For the magazine’s 20th Anniversary, the September issue of SmartMoney has a long section recapping changes in American personal finance -- and on what they got right and wrong -- over the last two decades. 

Their historical review starts with the blunt question:

Who’s responsible for your retirement? You are.

It would be more accurate to add, however: "You're responsible and you're all alone in an industry built to make money for itself, with few protections for your savings."

As SmartMoney explains:

. . . .the biggest change of all may be the demise of the pension plan. With the help of new federal laws and provisions passed in the 1970s, private-sector companies have been gradually shedding the costs and risks associated with funding their employees’ retirements –- a helpful boost to their bottom lines.

...

In the absence of those paycheck security blankets, more and more Americans are being asked to “own their retirement” -- that is, to fund and manage accounts that will be used to cover their expenses in their postwork lives. And most are doing that through such complicated -- and often flawed -- do-it-yourself retirement vehicles as the 401(k) and the IRA.
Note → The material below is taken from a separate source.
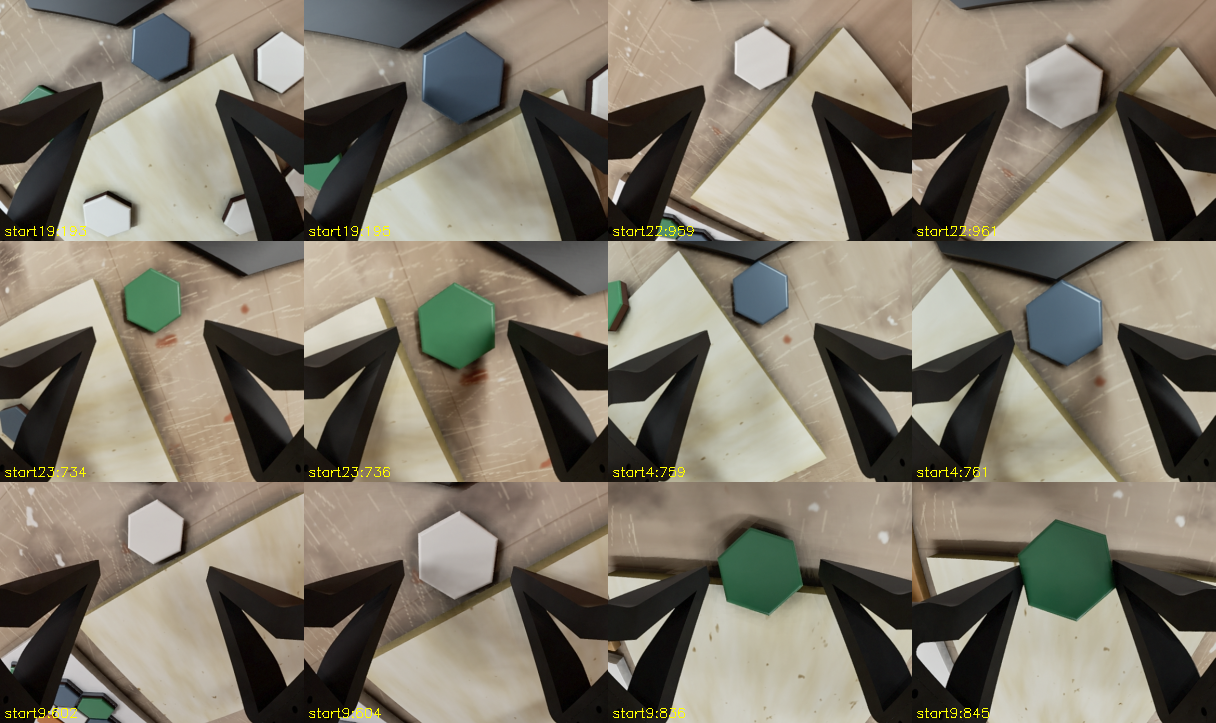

The shift away from defined-benefit plans to 401(k)-type plans is definitely the most tectonic, devastating -- for the middle class, at least -- shift in personal finance and economic security over the last 20 years.

As SmartMoney points out, the financial service industry has seen the balance of 401(k)-type plans grow 6-times since 1990 to $9.4 trillion, resulting in huge commissions and fees.

But here’s what’s happened to the rest of us: Our costs and our risk went up. 

The result is that workers retiring in the next 20 years can expect to receive only 65 percent of what they made during their working years, a drop of 16 percent from their parents. And it’s starting to sink in: Seventy-five percent of Americans believe the disappearance of guaranteed retirementaccounts, those so-called “paycheck security blankets,” has made it harder to achieve the American Dream.

Can we fix this in the next twenty years?